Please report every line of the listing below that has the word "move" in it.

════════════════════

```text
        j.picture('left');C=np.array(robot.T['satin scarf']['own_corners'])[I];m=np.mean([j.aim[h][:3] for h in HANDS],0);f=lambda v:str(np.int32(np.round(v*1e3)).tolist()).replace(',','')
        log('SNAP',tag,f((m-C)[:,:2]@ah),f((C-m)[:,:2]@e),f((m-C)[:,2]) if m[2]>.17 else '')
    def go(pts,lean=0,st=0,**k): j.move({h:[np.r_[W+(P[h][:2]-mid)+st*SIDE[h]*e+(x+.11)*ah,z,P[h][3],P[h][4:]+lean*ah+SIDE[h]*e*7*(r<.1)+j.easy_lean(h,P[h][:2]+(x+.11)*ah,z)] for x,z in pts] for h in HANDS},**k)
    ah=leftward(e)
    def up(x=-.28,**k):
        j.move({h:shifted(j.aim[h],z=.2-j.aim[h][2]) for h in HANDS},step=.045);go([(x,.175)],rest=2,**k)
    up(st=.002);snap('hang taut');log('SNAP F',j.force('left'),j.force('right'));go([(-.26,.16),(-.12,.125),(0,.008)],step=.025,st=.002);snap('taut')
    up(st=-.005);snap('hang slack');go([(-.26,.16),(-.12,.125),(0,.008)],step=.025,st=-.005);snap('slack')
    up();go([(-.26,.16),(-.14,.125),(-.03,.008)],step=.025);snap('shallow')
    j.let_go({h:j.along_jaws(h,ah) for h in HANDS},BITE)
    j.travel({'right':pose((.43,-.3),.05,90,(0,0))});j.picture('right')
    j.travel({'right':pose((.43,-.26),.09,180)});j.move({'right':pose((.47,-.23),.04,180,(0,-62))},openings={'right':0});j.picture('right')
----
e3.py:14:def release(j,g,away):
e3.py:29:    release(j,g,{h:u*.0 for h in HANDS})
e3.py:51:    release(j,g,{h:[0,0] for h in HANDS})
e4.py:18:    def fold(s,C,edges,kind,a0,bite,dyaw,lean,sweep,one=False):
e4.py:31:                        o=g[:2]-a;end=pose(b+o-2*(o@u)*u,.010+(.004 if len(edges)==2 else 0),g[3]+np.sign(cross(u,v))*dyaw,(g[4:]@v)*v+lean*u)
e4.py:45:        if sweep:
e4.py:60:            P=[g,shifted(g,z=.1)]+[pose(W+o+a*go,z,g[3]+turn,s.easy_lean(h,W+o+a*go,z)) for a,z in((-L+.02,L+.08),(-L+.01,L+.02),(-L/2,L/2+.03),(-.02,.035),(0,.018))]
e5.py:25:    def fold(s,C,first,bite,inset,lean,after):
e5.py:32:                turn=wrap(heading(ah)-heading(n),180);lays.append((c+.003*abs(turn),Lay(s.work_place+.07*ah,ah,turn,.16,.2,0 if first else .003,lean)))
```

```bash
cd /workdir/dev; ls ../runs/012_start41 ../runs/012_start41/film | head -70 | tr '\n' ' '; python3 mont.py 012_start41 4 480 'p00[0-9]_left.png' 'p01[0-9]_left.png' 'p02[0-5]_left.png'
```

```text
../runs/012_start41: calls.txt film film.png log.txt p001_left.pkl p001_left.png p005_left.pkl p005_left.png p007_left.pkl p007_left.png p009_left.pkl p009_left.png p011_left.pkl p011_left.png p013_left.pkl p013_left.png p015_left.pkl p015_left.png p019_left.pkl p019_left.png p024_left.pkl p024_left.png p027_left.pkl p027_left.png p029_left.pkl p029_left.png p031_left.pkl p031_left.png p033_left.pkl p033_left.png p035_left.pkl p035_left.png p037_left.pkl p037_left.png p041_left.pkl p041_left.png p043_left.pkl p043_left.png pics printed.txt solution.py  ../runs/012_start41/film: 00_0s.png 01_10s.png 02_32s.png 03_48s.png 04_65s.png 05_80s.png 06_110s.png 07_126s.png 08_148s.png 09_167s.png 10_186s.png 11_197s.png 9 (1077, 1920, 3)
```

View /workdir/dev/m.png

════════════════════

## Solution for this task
    def go(pts,lean=0,st=0,**k): j.move({h:[np.r_[W+(P[h][:2]-mid)+st*SIDE[h]*e+(x+.11)*ah,z,P[h][3],P[h][4:]+lean*ah+SIDE[h]*e*7*(r<.1)+j.easy_lean(h,P[h][:2]+(x+.11)*ah,z)] for x,z in pts] for h in HANDS},**k)
        j.move({h:shifted(j.aim[h],z=.2-j.aim[h][2]) for h in HANDS},step=.045);go([(x,.175)],rest=2,**k)
    j.travel({'right':pose((.43,-.26),.09,180)});j.move({'right':pose((.47,-.23),.04,180,(0,-62))},openings={'right':0});j.picture('right')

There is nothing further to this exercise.